The species–area relationship or species–area curve describes the relationship between the area of a habitat, or of part of a habitat, and the number of species found within that area. Larger areas tend to contain larger numbers of species, and empirically, the relative numbers seem to follow systematic mathematical relationships. The species–area relationship is usually constructed for a single type of organism, such as all vascular plants or all species of a specific trophic level within a particular site. It is rarely, if ever, constructed for all types of organisms if simply because of the prodigious data requirements. It is related but not identical to the species discovery curve.
Ecologists have proposed a wide range of factors determining the slope and elevation of the species–area relationship. These factors include the relative balance between immigration and extinction, rate and magnitude of disturbance on small vs. large areas, predator–prey dynamics, and clustering of individuals of the same species as a result of dispersal limitation or habitat heterogeneity. The species–area relationship has been reputed to follow from the 2nd law of thermodynamics. In contrast to these "mechanistic" explanations, others assert the need to test whether the pattern is simply the result of a random sampling process.
Authors have classified the species–area relationship according to the type of habitats being sampled and the census design used. Frank W. Preston, an early investigator of the theory of the species–area relationship, divided it into two types: samples (a census of a contiguous habitat that grows in census area, also called "mainland" species–area relationships), and isolates (a census of discontiguous habitats, such as islands, also called "island" species–area relationships). Michael Rosenzweig also notes that species–area relationships for very large areas—those collecting different biogeographic provinces or continents—behave differently from species–area relationships from islands or smaller contiguous areas. It has been presumed that "island"-like species–area relationships have higher slopes (in log–log space) than "mainland" relationships, but a 2006 metaanalysis of almost 700 species–area relationships found the former had lower slopes than the latter.
Regardless of census design and habitat type, species–area relationships are often fit with a simple function. Frank Preston advocated the power function based on his investigation of the lognormal species-abundance distribution. If is the number of species, is the habitat area, and is the slope of the species area relationship in log-log space, then the power function species–area relationship goes as:
Here is a constant which depends on the unit used for area measurement, and equals the number of species that would exist if the habitat area was confined to one square unit. The graph looks like a straight line on log–log axes, and can be linearized as:
In contrast, Henry Gleason championed the semilog model:
which looks like a straight line on semilog axes, where area is logged and the number of species is arithmetic. In either case, the species–area relationship is almost always decelerating (has a negative second derivative) when plotted arithmetically.
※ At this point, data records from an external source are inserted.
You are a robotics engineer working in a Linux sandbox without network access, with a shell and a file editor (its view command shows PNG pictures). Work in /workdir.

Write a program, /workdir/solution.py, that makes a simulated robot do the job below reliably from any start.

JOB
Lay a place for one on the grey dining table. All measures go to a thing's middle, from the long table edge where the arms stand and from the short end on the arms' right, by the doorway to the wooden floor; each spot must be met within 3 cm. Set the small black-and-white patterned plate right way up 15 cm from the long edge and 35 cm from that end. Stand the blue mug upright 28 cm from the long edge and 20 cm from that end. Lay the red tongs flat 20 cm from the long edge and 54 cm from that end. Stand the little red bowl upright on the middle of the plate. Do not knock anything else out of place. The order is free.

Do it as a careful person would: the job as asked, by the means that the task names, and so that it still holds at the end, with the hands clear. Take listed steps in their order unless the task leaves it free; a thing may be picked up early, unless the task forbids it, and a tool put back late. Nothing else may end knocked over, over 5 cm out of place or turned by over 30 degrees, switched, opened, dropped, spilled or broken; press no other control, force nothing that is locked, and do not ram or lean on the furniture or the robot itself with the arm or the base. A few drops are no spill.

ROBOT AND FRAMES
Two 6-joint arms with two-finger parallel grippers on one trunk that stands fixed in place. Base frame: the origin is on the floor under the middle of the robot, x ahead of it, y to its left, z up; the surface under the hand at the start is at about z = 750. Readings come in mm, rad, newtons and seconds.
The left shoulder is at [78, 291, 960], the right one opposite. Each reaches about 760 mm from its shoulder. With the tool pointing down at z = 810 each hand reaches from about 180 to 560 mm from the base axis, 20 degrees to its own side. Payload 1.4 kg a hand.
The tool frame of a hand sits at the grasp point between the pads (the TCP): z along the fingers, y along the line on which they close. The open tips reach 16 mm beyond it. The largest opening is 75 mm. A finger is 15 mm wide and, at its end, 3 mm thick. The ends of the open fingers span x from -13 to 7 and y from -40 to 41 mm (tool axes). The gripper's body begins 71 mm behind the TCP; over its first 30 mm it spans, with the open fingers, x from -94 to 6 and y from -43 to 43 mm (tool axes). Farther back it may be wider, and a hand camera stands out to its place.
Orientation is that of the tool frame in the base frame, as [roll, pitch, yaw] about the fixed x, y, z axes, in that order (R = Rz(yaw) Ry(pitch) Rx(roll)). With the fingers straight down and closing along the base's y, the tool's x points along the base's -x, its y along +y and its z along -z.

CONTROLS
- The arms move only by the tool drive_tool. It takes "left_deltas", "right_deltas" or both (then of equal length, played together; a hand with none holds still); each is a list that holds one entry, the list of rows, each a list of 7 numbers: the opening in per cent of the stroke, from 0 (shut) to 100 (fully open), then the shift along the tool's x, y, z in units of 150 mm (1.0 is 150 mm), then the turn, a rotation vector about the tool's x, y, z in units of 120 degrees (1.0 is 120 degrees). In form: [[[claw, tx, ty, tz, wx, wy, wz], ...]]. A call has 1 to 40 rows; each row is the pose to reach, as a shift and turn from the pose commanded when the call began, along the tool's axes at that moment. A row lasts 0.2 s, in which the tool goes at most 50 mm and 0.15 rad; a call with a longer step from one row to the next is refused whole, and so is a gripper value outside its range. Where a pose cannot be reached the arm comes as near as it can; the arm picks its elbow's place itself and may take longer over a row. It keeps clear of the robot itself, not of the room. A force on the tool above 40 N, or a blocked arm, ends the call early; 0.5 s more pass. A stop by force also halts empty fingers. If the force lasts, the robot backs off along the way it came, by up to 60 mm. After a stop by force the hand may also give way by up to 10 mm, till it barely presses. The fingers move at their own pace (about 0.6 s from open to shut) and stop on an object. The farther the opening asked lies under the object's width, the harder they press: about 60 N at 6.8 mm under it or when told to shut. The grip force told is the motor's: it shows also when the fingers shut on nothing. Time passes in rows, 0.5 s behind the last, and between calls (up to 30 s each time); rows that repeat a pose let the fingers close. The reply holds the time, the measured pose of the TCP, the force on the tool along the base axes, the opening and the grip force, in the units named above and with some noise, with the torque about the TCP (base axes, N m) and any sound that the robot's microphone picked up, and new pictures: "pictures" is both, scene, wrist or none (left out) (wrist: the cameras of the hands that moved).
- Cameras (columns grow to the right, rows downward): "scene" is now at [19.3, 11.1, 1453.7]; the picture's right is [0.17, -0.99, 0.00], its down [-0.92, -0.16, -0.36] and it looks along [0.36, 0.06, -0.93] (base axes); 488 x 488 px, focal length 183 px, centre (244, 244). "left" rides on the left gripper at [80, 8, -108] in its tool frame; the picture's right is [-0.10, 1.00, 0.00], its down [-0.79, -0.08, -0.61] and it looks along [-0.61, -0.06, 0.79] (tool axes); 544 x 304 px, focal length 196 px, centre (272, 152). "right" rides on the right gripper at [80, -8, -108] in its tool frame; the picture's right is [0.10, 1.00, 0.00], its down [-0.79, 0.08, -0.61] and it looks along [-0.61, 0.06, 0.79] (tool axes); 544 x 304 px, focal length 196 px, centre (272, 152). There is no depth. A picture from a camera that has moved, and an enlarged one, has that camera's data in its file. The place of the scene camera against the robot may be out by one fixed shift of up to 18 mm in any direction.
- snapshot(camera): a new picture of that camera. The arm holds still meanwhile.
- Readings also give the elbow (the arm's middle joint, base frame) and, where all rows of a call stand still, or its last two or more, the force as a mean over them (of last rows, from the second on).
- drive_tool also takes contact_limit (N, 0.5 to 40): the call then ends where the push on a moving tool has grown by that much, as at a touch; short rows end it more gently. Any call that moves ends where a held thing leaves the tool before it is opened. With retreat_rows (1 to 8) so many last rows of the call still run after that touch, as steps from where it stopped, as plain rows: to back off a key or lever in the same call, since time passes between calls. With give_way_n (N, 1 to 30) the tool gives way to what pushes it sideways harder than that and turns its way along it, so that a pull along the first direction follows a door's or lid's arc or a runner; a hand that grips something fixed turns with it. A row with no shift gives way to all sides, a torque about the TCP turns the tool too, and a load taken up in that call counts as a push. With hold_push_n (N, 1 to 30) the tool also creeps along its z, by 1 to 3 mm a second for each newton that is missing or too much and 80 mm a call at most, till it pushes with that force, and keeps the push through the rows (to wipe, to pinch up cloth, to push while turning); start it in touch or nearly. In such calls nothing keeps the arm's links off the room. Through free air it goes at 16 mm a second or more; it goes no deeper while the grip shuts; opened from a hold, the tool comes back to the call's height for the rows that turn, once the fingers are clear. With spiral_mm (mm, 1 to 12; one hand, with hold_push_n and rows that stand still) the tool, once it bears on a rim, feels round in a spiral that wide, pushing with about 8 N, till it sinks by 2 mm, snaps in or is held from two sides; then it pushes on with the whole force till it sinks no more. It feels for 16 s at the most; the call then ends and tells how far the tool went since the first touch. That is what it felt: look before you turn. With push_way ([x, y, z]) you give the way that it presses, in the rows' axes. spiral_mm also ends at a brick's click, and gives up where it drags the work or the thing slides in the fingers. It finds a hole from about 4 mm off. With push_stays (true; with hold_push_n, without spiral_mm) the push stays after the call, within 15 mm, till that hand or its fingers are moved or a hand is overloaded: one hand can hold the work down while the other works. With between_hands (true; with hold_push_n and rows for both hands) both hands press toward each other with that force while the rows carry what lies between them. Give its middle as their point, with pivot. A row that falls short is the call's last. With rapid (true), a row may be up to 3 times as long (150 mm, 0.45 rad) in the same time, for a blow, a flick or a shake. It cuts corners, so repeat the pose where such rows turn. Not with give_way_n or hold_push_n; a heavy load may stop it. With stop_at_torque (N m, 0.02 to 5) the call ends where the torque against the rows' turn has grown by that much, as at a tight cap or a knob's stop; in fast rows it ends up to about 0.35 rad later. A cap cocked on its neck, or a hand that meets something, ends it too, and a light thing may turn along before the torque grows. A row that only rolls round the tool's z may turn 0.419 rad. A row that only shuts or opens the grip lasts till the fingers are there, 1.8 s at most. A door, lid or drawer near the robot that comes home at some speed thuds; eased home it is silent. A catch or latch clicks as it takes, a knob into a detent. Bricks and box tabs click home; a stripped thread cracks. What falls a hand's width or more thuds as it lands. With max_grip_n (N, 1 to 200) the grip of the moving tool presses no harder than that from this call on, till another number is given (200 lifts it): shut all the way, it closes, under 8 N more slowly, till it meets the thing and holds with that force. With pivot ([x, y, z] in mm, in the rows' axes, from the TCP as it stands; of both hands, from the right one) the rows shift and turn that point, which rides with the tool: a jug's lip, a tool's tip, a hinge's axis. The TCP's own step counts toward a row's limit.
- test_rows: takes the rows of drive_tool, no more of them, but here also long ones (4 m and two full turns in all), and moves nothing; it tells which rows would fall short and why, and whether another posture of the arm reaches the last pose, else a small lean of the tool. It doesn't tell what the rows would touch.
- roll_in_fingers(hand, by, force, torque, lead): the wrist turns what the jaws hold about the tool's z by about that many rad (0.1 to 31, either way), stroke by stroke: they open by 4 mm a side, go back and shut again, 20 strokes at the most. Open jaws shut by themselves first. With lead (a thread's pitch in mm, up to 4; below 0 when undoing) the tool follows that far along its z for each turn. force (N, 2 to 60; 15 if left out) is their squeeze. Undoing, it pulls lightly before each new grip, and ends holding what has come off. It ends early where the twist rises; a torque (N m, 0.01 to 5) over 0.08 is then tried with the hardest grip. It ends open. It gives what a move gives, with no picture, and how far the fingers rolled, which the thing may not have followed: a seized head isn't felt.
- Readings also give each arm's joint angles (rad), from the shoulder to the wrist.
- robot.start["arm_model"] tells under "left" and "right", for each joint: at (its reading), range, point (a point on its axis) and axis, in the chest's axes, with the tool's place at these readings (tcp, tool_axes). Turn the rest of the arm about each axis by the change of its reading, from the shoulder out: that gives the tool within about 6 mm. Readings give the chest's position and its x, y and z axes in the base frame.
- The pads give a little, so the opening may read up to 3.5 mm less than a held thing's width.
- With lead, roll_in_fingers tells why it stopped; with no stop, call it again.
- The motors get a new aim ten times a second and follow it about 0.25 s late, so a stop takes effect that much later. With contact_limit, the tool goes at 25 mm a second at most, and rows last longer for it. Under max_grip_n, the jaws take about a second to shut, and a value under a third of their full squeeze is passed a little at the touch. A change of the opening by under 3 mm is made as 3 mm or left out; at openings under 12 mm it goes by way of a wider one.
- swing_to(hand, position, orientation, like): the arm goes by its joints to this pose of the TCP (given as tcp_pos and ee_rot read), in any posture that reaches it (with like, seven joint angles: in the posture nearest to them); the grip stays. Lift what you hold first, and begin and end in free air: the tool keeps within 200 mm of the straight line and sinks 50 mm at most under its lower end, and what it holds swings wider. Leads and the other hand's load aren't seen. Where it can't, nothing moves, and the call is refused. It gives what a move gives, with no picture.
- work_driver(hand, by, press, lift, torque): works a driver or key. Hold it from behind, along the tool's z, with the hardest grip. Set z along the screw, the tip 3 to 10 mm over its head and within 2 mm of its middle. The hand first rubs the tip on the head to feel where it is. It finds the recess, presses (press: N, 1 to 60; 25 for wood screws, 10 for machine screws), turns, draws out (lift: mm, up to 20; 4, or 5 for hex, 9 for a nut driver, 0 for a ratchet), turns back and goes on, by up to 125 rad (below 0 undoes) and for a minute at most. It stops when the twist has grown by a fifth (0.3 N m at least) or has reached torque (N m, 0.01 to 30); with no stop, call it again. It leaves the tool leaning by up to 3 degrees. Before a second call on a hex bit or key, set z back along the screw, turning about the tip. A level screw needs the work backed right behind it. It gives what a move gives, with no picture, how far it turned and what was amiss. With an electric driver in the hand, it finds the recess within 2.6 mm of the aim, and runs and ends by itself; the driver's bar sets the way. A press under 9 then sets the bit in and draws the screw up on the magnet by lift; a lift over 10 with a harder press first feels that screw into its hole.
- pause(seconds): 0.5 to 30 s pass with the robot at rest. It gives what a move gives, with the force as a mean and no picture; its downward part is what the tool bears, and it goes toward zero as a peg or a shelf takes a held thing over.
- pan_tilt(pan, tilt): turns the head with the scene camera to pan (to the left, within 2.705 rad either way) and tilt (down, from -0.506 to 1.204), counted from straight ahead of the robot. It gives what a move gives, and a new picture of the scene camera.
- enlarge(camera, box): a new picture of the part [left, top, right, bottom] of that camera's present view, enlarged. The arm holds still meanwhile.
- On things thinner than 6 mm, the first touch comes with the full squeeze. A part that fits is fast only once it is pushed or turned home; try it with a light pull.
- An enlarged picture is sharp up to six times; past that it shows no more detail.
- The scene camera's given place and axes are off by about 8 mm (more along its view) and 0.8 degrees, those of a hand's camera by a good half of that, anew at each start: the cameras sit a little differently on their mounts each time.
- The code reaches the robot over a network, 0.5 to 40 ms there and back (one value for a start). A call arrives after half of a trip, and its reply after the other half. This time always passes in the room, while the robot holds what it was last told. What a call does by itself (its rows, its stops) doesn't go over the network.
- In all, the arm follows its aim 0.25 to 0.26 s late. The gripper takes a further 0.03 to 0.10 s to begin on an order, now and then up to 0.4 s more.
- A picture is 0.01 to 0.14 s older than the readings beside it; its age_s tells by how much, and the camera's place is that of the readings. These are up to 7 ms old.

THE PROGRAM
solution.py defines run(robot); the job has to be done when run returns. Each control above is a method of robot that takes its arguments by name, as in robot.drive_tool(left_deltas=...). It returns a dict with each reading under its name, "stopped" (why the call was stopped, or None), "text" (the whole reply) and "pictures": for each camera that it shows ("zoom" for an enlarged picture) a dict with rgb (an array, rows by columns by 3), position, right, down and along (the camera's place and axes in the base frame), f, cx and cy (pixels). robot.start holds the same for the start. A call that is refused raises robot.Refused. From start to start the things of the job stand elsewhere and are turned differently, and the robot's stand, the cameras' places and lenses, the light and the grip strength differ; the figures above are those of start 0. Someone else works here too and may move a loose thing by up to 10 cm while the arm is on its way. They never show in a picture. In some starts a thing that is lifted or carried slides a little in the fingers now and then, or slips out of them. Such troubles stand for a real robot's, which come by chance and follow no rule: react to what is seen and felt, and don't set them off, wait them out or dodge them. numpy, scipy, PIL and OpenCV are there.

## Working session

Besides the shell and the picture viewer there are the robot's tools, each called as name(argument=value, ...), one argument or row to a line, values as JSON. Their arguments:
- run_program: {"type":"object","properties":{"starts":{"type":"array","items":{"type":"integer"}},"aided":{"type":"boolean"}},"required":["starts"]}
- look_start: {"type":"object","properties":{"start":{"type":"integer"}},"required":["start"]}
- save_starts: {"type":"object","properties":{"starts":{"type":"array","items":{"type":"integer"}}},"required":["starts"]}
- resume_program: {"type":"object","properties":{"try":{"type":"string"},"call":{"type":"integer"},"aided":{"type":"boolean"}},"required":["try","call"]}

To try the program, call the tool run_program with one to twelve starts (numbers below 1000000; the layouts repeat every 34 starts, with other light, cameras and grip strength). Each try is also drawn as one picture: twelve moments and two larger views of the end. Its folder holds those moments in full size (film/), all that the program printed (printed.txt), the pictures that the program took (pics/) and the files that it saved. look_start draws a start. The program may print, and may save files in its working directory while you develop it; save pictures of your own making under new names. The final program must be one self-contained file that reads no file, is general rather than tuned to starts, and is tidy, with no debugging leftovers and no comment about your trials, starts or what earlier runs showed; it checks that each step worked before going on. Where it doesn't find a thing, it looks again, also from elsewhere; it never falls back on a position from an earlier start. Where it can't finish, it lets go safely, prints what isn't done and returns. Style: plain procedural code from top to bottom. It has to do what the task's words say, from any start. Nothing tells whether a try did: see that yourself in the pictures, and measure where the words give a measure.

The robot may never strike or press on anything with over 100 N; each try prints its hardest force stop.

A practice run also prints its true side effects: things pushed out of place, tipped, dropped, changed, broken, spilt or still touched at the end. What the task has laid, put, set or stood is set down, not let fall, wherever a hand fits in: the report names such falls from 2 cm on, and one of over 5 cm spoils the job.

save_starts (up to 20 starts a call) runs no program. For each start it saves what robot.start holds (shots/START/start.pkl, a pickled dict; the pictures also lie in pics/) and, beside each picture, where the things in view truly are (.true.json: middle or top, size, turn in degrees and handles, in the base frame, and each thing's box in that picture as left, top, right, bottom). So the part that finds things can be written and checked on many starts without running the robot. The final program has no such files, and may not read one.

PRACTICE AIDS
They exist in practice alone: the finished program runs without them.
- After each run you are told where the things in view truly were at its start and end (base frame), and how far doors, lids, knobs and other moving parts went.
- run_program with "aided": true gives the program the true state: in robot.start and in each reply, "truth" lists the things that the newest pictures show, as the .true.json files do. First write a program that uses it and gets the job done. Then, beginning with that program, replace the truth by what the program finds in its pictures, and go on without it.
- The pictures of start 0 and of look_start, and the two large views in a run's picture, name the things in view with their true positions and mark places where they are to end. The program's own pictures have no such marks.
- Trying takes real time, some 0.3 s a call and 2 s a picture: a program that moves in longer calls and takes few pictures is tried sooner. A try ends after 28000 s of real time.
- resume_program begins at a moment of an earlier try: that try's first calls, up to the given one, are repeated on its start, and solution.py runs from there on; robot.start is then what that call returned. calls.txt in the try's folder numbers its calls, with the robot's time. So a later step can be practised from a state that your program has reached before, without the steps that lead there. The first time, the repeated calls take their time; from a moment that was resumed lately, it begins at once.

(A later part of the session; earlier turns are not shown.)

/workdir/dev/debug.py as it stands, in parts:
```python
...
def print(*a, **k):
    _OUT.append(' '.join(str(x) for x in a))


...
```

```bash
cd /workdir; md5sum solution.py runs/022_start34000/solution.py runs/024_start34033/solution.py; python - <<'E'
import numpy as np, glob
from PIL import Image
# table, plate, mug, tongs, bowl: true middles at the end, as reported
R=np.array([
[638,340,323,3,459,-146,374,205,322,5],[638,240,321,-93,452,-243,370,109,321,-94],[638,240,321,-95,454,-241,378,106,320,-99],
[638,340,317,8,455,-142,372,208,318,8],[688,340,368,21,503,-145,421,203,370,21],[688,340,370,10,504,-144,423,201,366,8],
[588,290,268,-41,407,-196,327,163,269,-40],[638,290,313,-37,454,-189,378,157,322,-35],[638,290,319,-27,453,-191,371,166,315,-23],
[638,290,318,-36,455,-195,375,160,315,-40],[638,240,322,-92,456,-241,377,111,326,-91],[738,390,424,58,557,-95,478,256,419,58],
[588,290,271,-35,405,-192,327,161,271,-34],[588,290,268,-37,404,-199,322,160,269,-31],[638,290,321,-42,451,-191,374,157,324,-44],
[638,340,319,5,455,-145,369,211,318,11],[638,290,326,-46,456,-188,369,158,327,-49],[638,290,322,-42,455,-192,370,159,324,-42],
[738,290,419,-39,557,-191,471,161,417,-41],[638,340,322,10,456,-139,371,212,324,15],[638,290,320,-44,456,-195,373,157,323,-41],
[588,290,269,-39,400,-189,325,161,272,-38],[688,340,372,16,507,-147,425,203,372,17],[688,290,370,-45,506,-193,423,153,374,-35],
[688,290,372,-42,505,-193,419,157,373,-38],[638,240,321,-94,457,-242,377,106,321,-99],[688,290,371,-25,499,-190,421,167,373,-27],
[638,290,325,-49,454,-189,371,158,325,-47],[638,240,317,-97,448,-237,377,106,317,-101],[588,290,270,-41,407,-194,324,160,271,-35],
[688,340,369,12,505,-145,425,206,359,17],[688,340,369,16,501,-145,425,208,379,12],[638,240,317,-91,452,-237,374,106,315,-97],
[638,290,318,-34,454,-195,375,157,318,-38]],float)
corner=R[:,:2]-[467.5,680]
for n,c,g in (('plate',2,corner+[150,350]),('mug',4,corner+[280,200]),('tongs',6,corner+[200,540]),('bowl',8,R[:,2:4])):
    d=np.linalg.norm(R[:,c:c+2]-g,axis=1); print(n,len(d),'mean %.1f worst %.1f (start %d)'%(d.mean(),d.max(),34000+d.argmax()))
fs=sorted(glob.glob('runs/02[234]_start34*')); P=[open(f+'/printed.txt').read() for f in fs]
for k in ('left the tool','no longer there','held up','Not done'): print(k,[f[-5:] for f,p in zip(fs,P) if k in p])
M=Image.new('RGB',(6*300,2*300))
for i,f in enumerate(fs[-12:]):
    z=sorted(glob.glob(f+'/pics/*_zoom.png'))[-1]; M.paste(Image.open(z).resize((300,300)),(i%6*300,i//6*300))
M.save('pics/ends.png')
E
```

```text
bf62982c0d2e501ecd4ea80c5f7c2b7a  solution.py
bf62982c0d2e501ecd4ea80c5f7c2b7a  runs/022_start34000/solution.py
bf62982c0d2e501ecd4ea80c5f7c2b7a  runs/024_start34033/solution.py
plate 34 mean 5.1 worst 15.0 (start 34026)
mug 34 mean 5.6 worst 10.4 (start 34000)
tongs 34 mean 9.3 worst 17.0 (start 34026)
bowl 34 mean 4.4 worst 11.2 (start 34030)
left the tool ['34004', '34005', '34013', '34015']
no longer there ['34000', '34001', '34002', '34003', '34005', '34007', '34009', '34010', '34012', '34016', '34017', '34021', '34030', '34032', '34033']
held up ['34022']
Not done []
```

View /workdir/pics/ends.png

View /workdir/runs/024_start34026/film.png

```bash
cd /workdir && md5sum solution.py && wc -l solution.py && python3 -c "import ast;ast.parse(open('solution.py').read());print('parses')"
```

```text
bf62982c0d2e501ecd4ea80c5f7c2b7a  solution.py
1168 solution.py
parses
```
Species–area relationships are often graphed for islands (or habitats that are otherwise isolated from one another, such as woodlots in an agricultural landscape) of different sizes. Although larger islands tend to have more species, it is possible that a smaller island will have more than a larger one. In contrast, species-area relationships for contiguous habitats will always rise as areas increases, provided that the sample plots are nested within one another.
The species–area relationship for mainland areas (contiguous habitats) will differ according to the census design used to construct it. A common method is to use quadrats of successively larger size, so that the area enclosed by each one includes the area enclosed by the smaller one (i.e. areas are nested).
In the first part of the 20th century, plant ecologists often used the species–area curve to estimate the minimum size of a quadrat necessary to adequately characterize a community. This is done by plotting the curve (usually on arithmetic axes, not log-log or semilog axes), and estimating the area after which using larger quadrats results in the addition of only a few more species. This is called the minimal area. A quadrat that encloses the minimal area is called a relevé, and using species–area curves in this way is called the relevé method. It was largely developed by the Swiss ecologist Josias Braun-Blanquet.
Estimation of the minimal area from the curve is necessarily subjective, so some authors prefer to define minimal area as the area enclosing at least 95 percent (or some other large proportion) of the total species found. The problem with this is that the species area curve does not usually approach an asymptote, so it is not obvious what should be taken as the total. In fact, the number of species always increases with area up to the point where the area of the entire world has been accumulated.
In 2017, it was proposed that, although broad-scale patterns of the distribution of biodiversity across the earth focused on a bi-dimensional space, the species-volume relationship (SVR) has rarely been considered. The environmental and evolutionary biologist Dr. Roberto Cazzolla Gatti and his colleagues of the Euro-Mediterranean Centre on Climate Change (CMCC) tested a global correlation between vascular plant species richness (S) and average forest canopy height (H), the latter regarded as a proxy of volume, using the NASA product of Global Forest Canopy Height map and the global map of plant species diversity. They found a significant correlation between H and S both at global and macro-climate scales, with strongest confidence in the tropics. Dr. Cazzolla Gatti and colleagues suggested that the volume of forest ecosystems should be considered in ecological studies as well as in planning and managing protected areas and natural sites.